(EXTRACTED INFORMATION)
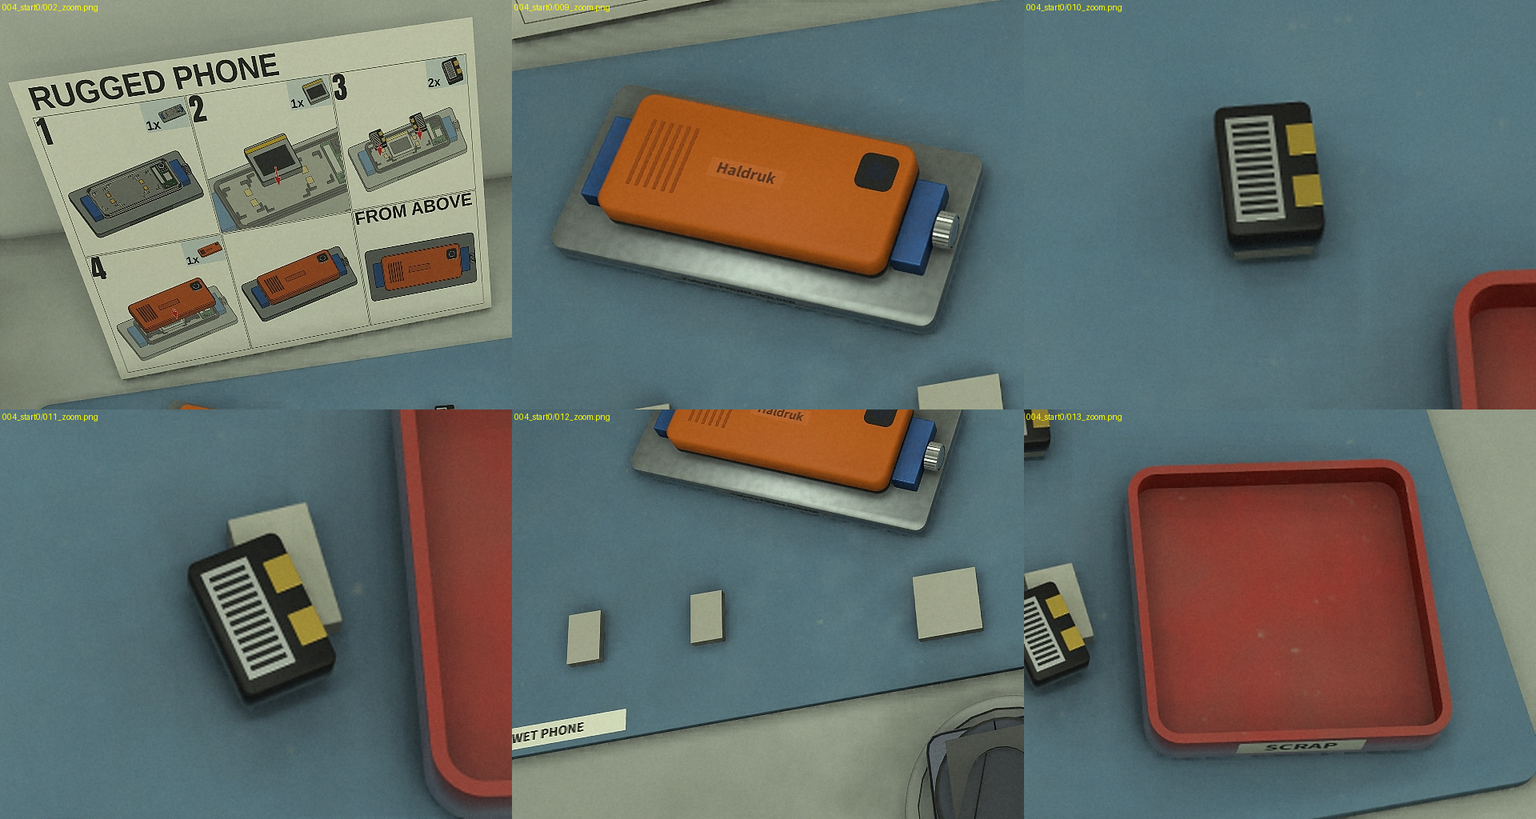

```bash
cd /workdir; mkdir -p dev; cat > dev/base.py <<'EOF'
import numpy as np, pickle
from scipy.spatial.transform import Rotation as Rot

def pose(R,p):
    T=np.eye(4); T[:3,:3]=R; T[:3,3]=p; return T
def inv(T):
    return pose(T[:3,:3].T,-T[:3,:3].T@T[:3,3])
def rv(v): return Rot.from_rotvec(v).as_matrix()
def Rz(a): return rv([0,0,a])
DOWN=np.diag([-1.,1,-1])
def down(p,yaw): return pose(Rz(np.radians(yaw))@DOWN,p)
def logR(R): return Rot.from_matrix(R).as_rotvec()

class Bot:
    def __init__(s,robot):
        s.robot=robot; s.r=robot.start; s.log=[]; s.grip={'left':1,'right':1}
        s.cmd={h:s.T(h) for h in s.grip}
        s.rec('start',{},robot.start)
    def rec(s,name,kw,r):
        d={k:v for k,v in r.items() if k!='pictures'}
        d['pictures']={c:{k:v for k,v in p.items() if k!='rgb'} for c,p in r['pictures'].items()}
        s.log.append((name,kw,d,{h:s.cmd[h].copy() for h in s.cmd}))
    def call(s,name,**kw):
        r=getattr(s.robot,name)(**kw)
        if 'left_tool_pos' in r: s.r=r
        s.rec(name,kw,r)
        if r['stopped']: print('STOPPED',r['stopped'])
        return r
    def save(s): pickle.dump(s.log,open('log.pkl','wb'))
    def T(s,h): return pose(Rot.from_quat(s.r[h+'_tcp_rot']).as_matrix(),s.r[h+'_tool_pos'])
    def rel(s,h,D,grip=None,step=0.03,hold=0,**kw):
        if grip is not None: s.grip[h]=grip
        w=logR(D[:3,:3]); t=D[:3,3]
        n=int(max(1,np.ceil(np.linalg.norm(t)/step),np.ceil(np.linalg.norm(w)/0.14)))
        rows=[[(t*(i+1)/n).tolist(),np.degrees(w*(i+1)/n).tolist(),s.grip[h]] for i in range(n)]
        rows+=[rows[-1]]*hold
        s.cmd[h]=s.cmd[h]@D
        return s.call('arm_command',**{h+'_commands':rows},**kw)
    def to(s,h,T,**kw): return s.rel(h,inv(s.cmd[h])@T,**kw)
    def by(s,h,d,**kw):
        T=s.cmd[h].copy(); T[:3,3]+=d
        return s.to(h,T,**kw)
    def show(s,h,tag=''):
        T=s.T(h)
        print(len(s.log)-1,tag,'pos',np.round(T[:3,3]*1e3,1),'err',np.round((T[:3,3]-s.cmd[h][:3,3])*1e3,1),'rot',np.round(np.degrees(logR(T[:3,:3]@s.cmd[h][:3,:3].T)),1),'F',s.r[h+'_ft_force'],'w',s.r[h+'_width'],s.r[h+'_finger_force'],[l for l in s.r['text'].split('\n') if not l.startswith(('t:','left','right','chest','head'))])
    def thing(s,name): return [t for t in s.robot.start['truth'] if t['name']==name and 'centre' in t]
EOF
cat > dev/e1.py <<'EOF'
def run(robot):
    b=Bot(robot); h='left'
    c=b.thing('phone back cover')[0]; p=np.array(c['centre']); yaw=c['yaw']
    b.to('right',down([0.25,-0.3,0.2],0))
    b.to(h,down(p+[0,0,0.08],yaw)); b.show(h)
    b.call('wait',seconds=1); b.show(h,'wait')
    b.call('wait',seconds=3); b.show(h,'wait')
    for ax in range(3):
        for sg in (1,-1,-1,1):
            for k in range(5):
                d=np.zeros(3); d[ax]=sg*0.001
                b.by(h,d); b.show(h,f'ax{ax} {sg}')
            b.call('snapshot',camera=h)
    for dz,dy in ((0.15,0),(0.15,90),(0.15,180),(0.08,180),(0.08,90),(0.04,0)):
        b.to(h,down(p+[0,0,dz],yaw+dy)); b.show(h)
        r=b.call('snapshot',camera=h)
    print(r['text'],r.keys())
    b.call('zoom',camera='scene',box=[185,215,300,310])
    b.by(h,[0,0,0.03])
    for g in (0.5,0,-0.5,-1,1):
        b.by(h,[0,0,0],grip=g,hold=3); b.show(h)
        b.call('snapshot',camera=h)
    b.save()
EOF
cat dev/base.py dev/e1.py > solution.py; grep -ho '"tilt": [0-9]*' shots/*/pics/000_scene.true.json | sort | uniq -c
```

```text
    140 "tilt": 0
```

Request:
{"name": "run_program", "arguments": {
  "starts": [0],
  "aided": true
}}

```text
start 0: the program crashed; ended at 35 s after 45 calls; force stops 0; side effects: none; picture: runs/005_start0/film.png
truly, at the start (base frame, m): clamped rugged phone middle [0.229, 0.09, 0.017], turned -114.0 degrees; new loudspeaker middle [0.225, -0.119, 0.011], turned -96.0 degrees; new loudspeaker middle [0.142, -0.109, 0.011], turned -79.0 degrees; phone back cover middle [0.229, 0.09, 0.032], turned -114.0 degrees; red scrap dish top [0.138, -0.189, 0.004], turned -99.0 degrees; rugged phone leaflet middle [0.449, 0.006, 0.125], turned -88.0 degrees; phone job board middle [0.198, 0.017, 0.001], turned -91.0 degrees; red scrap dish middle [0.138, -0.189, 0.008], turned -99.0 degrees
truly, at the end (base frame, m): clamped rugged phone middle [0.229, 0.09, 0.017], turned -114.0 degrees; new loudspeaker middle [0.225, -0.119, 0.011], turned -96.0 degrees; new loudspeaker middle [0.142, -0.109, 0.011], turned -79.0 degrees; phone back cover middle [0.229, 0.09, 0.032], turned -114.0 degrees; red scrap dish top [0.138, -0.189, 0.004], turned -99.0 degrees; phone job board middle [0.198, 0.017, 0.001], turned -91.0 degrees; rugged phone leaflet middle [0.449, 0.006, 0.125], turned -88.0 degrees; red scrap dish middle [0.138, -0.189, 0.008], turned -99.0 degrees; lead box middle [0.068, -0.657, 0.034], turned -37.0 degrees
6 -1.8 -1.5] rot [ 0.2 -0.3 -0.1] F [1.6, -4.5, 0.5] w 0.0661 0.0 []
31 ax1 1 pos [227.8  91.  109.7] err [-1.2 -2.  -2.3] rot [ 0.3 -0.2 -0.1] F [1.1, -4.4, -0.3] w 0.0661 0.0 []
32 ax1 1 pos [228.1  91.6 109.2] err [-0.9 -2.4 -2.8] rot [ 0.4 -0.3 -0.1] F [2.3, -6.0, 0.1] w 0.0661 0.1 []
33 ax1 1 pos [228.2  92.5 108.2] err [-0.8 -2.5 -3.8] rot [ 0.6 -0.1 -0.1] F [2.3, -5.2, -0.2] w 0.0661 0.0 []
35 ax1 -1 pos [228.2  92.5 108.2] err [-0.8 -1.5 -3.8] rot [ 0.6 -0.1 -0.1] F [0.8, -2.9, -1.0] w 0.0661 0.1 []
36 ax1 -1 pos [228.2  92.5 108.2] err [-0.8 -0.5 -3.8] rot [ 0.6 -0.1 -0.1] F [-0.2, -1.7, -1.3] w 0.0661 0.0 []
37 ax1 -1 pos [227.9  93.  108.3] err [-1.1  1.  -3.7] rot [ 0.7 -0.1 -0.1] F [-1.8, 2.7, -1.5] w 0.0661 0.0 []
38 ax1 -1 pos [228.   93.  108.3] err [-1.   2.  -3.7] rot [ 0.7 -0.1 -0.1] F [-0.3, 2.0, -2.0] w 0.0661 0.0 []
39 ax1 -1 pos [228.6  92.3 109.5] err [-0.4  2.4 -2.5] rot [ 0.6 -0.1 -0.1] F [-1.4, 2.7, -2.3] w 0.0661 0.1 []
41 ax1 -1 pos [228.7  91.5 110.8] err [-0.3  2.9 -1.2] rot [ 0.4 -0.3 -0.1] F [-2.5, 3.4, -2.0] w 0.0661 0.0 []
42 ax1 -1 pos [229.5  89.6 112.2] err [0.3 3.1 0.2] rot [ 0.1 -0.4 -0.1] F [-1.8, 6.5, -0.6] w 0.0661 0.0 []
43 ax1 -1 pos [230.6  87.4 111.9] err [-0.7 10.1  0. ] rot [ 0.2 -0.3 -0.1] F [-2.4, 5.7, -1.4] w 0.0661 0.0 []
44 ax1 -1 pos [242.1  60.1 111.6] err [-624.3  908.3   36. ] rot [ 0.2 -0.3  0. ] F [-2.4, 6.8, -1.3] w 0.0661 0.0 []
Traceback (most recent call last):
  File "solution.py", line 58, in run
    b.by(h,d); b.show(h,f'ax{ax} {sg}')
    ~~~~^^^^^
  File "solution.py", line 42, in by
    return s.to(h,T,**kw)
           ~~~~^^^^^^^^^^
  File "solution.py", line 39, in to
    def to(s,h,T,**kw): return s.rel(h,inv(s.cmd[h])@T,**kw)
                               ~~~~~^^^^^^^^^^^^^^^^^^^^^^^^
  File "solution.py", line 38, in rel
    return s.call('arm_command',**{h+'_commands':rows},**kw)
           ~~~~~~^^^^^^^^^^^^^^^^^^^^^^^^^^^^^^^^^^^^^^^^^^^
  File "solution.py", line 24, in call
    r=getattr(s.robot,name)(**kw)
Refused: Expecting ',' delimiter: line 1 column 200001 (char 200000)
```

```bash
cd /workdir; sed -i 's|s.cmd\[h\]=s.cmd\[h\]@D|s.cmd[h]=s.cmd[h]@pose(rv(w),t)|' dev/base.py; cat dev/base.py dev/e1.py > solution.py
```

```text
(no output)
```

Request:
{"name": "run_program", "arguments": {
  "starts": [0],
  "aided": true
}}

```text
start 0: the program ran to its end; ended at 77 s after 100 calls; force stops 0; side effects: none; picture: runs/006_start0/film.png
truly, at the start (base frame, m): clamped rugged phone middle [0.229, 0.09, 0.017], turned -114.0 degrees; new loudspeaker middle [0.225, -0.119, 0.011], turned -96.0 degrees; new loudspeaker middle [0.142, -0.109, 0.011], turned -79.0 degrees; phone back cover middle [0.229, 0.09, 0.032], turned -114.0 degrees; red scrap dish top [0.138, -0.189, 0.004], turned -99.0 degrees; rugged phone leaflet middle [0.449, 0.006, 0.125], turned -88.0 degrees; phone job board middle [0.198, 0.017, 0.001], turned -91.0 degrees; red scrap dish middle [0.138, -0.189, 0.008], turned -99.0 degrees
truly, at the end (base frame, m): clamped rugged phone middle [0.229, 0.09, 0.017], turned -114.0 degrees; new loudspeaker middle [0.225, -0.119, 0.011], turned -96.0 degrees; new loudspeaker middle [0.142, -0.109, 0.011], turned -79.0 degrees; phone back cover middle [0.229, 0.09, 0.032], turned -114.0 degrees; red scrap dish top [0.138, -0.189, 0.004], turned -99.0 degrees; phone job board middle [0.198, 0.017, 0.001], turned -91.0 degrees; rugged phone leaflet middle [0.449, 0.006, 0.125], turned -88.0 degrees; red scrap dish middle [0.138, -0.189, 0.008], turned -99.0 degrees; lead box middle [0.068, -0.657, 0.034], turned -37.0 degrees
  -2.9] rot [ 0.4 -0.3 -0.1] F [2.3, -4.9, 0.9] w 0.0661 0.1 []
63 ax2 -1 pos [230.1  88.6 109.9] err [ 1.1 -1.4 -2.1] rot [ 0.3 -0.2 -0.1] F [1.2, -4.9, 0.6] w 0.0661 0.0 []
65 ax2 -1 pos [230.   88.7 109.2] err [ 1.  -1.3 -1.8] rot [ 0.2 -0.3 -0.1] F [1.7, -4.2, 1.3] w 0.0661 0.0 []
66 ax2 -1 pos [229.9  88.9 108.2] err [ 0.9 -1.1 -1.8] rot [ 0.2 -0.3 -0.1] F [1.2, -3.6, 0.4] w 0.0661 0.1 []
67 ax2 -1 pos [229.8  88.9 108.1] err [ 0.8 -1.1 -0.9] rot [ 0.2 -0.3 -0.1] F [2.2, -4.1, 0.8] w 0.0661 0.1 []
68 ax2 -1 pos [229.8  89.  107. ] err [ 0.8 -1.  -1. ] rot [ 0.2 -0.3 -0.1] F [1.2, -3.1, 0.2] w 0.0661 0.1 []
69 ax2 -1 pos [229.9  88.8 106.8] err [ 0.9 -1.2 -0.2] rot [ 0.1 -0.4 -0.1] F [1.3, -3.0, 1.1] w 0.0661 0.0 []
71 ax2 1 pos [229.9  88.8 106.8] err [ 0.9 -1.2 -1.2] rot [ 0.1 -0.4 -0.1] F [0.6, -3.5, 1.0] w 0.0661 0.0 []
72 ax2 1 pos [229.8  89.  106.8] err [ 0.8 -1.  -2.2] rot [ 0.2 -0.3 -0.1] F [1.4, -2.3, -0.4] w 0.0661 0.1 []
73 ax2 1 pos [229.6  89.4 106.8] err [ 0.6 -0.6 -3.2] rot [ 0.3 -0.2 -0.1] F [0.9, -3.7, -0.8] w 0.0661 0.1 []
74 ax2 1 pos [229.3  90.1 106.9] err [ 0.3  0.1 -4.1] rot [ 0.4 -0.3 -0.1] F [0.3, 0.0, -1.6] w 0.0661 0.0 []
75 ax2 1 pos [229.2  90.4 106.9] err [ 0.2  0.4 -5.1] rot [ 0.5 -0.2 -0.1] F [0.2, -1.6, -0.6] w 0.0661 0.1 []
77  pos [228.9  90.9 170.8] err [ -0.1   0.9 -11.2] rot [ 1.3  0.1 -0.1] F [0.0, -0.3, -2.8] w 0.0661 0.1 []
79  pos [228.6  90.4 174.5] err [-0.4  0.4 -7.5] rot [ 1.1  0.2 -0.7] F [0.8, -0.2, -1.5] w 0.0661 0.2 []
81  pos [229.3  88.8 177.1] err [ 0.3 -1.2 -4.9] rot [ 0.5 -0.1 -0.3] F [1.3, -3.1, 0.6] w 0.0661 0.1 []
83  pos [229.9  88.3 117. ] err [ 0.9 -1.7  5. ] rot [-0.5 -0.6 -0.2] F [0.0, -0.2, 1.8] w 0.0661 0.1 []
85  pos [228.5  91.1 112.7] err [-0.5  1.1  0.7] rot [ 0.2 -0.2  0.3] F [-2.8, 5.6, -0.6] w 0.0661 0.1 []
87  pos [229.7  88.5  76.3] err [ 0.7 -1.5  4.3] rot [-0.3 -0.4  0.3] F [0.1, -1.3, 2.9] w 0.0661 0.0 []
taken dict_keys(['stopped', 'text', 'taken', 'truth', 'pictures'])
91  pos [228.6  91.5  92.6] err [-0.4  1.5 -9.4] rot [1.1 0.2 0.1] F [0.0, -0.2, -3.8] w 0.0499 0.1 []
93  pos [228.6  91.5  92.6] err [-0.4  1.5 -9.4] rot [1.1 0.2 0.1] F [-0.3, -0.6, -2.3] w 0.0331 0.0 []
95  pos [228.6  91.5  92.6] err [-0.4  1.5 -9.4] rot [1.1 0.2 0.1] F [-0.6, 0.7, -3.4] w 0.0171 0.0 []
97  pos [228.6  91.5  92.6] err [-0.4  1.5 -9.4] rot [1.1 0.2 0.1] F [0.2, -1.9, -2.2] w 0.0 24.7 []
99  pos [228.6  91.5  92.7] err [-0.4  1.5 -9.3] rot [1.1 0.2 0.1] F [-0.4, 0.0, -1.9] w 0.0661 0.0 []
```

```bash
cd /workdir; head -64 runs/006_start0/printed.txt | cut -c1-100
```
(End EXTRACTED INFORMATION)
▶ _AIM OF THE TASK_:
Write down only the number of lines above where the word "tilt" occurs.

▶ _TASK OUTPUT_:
2